店員は平然として、やっぱり採寸をして、私に注文を聞き始める。具足を作ってくれるようだから、今度はさすがにホークは私の意見を引き出すようにしてくれた。
動きやすいように、とか、ここは小さく、ここが頑丈に、細かく注文をつけたけど、店員は嫌そうな顔はしないし、素材も次々に戸棚から取り出して、確認してくる。
ただの具足にここまでこだわったことはないし、そもそも、こんなに自由に具足を選んだこともない。
色とか模様、飾りまで聞かれて、さすがに適当でいいと言おうとすると「意見を言いなさい」とホークが叱りつけるように言う。
私は結局、色も指定したし、飾りまで自分で選んでしまった。
店を出ると既に昼時である。
「あの、ホークさん」
時計の方を見ている彼女に声をかけると、やっぱりどこか不機嫌そうにこちらを横目に見る。
「服と具足で、一〇〇万イェンくらいですけど、私、そんなに払えません。稼げるとも思えません」
「払えない、と思うなら、どうやったら払えるか、考えなさい。稼げないと思うなら、傭兵になんてならないことね。稼いでなんぼよ、傭兵なんて。みんな、そうしている。さ、お昼ご飯を食べたら、次は武器よ」
まだ買い物をするのか……。
既に疲れ切っている私だけれど、ホークはタフだ。
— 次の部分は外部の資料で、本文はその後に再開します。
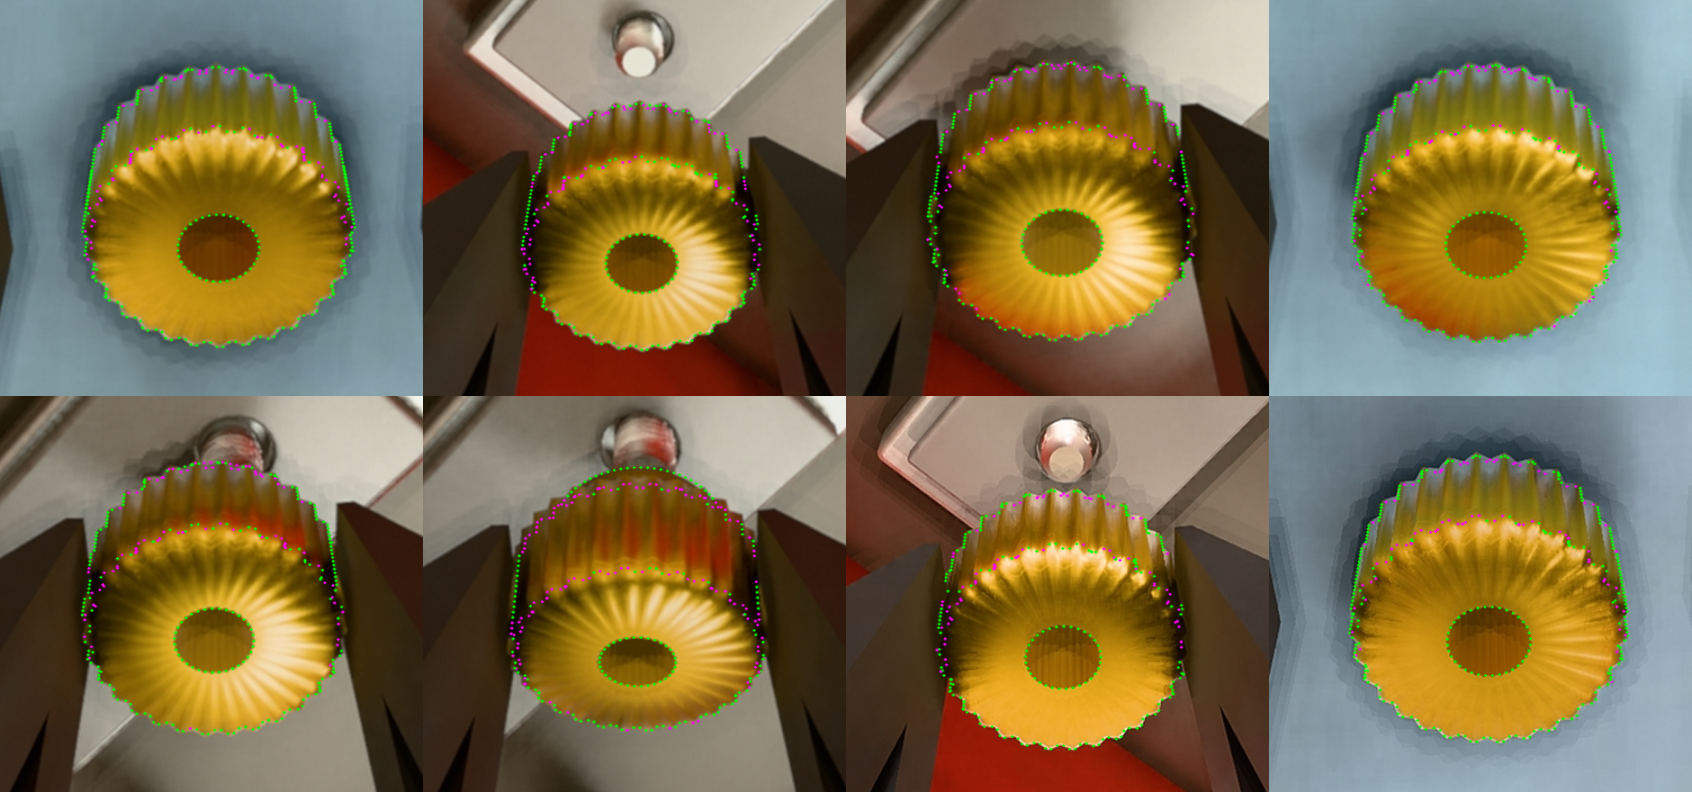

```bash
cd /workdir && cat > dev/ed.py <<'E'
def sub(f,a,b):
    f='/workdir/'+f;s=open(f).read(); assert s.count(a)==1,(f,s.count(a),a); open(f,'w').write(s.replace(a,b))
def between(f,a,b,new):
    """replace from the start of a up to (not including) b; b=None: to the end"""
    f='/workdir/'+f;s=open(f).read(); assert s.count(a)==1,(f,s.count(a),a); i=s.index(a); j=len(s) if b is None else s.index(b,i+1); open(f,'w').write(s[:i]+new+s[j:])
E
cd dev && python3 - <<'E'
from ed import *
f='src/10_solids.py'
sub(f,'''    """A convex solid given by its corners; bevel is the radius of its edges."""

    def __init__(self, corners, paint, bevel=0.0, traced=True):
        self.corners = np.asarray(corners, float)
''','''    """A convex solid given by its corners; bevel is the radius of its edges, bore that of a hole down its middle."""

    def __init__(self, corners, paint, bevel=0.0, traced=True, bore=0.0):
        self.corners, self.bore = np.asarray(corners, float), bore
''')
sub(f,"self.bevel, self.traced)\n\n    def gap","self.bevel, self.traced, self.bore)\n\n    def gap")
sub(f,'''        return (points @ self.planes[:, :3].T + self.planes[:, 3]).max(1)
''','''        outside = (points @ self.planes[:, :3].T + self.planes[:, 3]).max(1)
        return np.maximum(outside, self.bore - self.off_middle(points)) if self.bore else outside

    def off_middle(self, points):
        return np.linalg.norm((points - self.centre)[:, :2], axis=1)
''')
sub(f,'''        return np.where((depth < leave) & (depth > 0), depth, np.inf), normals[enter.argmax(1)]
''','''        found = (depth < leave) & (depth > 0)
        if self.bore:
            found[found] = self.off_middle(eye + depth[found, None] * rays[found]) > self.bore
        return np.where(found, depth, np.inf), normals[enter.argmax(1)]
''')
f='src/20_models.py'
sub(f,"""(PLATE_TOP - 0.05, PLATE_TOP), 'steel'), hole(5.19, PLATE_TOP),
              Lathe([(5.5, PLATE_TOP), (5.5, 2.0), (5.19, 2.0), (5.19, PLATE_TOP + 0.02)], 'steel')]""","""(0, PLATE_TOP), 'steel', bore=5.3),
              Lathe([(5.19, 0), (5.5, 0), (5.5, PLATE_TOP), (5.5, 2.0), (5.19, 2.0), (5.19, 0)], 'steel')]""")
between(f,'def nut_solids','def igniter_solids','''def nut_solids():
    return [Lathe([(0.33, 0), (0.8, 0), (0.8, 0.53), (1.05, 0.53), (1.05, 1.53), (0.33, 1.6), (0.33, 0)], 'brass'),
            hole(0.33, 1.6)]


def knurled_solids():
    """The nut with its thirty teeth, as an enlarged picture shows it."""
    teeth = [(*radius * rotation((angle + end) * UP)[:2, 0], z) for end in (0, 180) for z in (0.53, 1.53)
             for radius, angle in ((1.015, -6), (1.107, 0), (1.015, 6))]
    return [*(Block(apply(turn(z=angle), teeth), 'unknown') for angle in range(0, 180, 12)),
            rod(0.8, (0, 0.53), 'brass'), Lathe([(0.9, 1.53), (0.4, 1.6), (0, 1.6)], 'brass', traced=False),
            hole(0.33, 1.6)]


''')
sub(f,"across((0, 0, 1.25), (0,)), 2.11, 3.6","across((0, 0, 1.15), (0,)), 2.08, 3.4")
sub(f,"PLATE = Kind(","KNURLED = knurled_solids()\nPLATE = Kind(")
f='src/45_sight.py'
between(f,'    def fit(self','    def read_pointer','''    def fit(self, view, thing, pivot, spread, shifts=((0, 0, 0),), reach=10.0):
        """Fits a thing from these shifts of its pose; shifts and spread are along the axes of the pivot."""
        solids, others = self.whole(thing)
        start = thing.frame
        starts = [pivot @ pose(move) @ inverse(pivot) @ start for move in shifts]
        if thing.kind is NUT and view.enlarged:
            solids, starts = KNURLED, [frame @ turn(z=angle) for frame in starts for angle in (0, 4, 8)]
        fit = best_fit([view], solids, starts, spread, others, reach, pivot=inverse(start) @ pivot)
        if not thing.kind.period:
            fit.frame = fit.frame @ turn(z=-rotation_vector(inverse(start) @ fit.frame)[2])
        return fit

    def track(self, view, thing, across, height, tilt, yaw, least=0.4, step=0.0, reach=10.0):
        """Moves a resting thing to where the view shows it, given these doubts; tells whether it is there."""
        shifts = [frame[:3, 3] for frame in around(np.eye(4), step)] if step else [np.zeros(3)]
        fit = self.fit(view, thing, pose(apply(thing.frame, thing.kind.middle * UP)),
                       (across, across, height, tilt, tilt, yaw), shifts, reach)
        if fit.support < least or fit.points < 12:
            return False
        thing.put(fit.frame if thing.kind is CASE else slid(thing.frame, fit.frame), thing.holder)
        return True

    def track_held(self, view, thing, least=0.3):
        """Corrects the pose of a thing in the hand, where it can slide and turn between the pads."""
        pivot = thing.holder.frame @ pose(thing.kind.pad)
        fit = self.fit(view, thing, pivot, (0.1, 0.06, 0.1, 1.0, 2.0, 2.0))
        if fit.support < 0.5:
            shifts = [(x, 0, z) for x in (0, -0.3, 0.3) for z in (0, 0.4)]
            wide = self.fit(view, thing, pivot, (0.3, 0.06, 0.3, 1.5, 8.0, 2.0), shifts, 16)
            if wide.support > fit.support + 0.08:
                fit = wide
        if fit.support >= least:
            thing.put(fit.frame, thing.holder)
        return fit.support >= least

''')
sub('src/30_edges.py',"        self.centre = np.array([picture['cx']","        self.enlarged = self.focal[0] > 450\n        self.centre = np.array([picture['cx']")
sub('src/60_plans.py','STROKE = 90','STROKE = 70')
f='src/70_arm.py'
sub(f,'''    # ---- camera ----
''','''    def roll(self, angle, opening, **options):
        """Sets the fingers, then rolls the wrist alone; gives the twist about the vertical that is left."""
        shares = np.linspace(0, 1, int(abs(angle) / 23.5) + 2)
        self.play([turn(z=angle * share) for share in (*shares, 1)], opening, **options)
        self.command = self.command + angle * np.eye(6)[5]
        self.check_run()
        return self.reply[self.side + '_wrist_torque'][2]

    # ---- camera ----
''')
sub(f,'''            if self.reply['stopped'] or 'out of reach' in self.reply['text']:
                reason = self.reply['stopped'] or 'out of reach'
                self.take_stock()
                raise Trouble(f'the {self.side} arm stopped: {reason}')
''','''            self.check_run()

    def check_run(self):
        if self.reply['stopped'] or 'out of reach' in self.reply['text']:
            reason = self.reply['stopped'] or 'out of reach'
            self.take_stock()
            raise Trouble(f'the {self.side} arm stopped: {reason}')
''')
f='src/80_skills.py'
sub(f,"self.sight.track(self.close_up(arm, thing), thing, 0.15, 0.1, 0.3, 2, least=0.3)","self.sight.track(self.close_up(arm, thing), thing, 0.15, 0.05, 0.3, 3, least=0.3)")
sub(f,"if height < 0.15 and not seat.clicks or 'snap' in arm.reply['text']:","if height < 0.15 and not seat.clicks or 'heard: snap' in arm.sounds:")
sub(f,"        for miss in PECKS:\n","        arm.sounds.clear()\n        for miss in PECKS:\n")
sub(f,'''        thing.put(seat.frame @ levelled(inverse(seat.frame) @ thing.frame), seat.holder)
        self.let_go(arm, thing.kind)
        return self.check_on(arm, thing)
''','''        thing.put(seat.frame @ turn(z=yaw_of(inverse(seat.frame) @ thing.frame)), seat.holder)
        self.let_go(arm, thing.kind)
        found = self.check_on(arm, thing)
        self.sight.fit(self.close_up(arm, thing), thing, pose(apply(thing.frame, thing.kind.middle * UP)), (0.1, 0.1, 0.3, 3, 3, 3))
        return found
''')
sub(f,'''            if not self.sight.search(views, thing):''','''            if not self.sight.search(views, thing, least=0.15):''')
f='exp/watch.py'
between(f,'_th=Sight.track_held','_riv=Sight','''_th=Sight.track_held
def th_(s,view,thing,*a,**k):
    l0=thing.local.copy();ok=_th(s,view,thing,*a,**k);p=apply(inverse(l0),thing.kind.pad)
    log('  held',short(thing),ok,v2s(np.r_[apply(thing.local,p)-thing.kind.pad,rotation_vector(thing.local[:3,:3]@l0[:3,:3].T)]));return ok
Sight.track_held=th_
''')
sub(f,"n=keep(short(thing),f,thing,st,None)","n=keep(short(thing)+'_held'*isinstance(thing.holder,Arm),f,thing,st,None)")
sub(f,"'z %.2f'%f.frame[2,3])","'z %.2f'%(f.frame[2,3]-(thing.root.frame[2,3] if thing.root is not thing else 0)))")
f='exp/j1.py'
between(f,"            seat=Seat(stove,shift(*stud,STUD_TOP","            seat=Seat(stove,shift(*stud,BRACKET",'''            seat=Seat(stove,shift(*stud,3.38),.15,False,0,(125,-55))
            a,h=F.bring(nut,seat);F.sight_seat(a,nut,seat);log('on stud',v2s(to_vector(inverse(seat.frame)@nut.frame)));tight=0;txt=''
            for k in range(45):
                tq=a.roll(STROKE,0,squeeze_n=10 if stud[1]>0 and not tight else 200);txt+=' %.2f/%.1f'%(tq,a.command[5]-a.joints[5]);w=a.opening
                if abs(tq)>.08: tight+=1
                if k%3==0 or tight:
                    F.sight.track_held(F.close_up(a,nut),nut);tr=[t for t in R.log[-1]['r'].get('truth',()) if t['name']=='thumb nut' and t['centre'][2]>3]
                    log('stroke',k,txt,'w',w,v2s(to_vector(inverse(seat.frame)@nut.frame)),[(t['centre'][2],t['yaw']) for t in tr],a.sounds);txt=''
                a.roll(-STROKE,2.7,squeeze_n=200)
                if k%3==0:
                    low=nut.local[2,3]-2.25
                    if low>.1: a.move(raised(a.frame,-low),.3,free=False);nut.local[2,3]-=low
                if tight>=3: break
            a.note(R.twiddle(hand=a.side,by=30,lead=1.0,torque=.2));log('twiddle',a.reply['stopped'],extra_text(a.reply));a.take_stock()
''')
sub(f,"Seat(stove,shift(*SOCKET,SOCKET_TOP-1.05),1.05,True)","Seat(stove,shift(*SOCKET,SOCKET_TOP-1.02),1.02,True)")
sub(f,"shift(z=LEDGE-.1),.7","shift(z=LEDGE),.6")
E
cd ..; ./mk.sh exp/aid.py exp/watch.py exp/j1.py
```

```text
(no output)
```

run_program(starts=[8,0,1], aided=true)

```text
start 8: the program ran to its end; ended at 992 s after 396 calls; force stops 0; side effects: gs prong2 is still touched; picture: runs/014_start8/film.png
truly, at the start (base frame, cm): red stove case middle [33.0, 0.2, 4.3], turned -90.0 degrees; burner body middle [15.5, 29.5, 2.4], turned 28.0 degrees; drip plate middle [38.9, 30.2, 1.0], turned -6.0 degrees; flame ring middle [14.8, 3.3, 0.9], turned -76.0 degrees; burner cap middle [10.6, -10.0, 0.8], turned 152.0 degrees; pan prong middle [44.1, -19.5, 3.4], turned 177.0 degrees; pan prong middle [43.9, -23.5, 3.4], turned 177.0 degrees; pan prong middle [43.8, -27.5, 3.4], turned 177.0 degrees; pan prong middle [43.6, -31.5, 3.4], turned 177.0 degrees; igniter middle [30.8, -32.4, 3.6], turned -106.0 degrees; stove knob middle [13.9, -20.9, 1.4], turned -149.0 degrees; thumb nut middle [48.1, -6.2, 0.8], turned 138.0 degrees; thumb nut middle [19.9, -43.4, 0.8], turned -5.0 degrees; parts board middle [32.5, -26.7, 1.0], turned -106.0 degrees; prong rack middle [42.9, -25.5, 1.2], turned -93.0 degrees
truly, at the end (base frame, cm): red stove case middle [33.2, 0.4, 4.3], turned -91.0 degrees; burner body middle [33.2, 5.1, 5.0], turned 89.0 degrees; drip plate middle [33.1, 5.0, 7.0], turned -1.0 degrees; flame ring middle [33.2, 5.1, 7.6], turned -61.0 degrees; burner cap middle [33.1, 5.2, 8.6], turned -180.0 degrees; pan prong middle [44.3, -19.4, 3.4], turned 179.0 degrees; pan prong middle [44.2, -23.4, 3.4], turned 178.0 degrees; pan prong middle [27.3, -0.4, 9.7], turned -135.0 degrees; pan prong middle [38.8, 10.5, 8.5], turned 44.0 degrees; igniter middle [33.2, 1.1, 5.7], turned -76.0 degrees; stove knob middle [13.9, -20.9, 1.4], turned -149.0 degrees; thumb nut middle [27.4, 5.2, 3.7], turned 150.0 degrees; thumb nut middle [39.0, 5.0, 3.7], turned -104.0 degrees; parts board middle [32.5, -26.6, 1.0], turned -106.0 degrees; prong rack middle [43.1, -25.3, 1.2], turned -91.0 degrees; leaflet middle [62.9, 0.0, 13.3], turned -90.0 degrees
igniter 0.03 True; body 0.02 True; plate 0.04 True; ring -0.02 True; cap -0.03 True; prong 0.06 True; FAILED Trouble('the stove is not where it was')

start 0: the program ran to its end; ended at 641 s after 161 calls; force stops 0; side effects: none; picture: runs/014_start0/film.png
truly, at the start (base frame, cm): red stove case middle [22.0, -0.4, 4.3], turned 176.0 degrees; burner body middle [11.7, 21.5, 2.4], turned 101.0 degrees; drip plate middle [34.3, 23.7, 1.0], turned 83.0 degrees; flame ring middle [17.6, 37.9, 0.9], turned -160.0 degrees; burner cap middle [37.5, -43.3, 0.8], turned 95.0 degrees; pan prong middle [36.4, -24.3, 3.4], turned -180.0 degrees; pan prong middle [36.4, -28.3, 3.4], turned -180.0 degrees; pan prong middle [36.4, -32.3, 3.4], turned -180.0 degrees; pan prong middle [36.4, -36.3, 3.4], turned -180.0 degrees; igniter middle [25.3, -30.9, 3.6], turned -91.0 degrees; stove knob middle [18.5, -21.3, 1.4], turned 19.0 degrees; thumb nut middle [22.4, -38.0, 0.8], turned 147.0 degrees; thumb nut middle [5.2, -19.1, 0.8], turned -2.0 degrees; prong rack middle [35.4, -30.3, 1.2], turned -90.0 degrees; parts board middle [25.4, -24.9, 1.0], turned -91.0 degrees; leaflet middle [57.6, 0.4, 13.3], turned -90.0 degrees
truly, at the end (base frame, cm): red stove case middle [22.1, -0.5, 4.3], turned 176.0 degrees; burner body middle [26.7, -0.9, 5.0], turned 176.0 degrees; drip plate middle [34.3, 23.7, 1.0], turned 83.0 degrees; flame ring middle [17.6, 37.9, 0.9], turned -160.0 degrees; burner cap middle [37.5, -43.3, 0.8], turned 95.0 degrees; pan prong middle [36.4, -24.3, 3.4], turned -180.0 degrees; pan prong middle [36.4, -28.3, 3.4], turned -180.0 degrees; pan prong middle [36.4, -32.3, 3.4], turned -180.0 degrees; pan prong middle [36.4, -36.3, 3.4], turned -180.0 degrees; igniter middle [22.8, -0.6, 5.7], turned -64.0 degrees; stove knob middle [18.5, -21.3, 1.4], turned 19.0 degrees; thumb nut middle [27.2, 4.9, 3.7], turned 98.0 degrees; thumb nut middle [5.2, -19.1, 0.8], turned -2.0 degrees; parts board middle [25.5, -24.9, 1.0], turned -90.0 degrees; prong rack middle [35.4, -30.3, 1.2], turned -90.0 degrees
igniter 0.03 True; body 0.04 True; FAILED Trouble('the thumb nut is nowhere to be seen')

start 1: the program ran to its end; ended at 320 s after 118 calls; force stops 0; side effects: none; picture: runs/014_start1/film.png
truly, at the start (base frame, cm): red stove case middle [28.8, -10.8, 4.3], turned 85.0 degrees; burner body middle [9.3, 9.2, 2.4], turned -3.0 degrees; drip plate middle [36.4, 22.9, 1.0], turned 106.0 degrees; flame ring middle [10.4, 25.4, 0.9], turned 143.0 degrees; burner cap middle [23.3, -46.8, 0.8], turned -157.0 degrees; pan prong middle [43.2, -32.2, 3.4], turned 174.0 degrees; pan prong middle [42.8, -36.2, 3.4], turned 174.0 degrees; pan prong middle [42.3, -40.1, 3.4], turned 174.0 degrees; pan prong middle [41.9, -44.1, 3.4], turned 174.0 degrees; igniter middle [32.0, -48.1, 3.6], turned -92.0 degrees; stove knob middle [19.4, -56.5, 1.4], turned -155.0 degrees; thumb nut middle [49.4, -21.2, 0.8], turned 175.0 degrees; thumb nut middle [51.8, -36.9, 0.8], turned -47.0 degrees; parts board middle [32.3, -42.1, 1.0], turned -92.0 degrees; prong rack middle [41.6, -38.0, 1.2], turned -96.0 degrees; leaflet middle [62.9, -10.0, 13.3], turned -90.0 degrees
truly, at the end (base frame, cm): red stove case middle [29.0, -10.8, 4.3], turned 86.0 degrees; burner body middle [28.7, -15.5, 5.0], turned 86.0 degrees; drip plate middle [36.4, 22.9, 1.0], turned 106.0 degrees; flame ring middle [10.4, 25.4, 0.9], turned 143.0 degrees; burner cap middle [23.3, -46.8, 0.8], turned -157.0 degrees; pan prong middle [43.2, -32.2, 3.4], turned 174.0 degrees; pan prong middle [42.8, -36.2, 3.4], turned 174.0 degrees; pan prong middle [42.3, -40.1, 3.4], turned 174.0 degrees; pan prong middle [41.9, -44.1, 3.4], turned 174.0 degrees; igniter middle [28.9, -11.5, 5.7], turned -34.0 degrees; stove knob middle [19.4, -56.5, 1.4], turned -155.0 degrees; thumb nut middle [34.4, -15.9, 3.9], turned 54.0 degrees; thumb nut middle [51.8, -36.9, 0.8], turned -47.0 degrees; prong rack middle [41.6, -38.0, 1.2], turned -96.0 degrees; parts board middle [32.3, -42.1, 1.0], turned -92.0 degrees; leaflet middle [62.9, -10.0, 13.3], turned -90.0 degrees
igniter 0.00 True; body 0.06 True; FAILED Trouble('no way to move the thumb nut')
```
少しも消耗していないように見えた。
食事もまた例の如く、高級な店だと、それもまた気が詰まるな。
そんなことを思った私の心を読んだように、あそこで食べましょう、とホークは大通りに出ている屋台に進んでいった。豚肉の塊が回されながら焼かれている。匂いだけでもよだれが出そうだ。
焼かれた豚肉を薄く削いで、野菜と一緒に、小麦粉を焼いて作った薄い皮に巻いたものを、ホークが手渡してくる。
「こういうものもたまには悪くない」
言いながら、唇の端についたマスタードを、彼女が指でそっと拭う。
その時になって、彼女が口紅をさしているのに気付いた。
何かそういうところにこだわりがあるのかもしれない。
とにかく、次は武器か。
太陽の日差しは、すでに春のように暖かかった。